Methylsilanetriyl triacetate has been tested according to OECD 473 and under GLP (BioReliance, 2002b). No increase in the number of chromosome aberrations per cell or the number of cells with aberrations was detected at any concentration with and without metabolic activation in Chinese hamster ovary cells. Solvent and positive controls gave expected results. It is considered that the test substance is negative for the induction of chromosome aberrations under the conditions of the test.
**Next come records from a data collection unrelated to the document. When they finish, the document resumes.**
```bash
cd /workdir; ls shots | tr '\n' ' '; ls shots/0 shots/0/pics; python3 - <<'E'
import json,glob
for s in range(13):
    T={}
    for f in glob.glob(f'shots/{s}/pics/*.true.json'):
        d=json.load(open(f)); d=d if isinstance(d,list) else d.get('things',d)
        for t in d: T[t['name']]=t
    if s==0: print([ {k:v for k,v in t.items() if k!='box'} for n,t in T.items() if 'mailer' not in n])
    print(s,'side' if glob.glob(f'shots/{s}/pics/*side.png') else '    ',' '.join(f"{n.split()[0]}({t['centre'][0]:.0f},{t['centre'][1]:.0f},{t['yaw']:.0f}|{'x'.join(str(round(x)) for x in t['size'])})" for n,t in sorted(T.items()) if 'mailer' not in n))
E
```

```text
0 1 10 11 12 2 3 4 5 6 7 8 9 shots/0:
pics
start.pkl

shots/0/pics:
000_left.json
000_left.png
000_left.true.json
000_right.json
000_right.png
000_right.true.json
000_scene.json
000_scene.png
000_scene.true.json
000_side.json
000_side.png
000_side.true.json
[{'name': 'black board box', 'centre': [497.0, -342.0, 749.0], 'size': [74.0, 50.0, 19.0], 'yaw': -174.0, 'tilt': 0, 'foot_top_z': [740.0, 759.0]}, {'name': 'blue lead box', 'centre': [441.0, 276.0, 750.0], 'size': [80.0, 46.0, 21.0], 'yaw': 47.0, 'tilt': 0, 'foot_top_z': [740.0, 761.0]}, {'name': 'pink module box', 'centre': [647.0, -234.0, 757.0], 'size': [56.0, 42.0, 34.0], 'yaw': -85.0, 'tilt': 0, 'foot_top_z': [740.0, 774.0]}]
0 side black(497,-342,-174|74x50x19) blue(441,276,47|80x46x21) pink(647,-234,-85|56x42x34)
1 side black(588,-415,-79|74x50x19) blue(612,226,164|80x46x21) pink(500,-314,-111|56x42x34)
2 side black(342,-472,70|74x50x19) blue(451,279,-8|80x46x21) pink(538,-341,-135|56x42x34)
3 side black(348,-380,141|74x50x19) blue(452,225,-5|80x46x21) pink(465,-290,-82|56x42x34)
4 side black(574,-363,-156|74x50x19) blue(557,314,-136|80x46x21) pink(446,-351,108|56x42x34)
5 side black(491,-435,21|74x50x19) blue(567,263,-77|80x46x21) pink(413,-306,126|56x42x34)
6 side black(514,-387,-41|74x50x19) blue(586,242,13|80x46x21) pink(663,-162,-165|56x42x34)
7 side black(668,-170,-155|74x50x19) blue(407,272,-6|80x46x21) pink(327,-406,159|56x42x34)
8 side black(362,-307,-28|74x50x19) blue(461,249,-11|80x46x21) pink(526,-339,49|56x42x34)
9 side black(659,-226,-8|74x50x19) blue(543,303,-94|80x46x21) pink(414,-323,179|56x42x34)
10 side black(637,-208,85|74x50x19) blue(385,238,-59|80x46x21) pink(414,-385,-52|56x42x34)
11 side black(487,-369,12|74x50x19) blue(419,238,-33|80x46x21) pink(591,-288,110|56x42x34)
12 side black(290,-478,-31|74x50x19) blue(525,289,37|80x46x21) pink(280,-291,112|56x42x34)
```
The structural analogue triethoxy(methyl)silane has been tested according to a protocol that is similar to OECD 476, but without replication (Litton Bionetics, 1978a). No increase in mutant frequency was observed at any concentration with or without metabolic activation. The solvent and positive controls gave expected results. It is concluded that the test substance is negative for mutagenicity in mouse lymphoma L5178Y cells under the conditions of the test.

A second structural analogue, trichloro(methyl)silane, was tested for mutagenicity in mammalian cells in a reliable and reproducible assay according to a protocol that is similar to OECD 476 (Litton Bionetics, 1978b). Appropriate concurrent negative and positive controls were included and the expected responses were observed, though the cytotoxicity observed with the positive controls in the experiments with activation was high (2.8% and 5.8%). It is noted by the reviewer that the toxicity of the positive control in the experiments with activation was greater than is acceptable under current guidelines. No test-substance related increase in mutant frequency was observed. It is concluded that trichloro(methyl)silane is negative for the induction of mutation in mammalian cells under the conditions of the test.

No evidence for genetic toxicity was observed in the in vitro studies, so it is considered that in vivo testing is not required.

Justification for classification or non-classification

Based on the available in vitro genotoxicity data, methylsilanetriyl triacetate is not classified for mutagenicity according to Regulation (EC) No 1272/2008.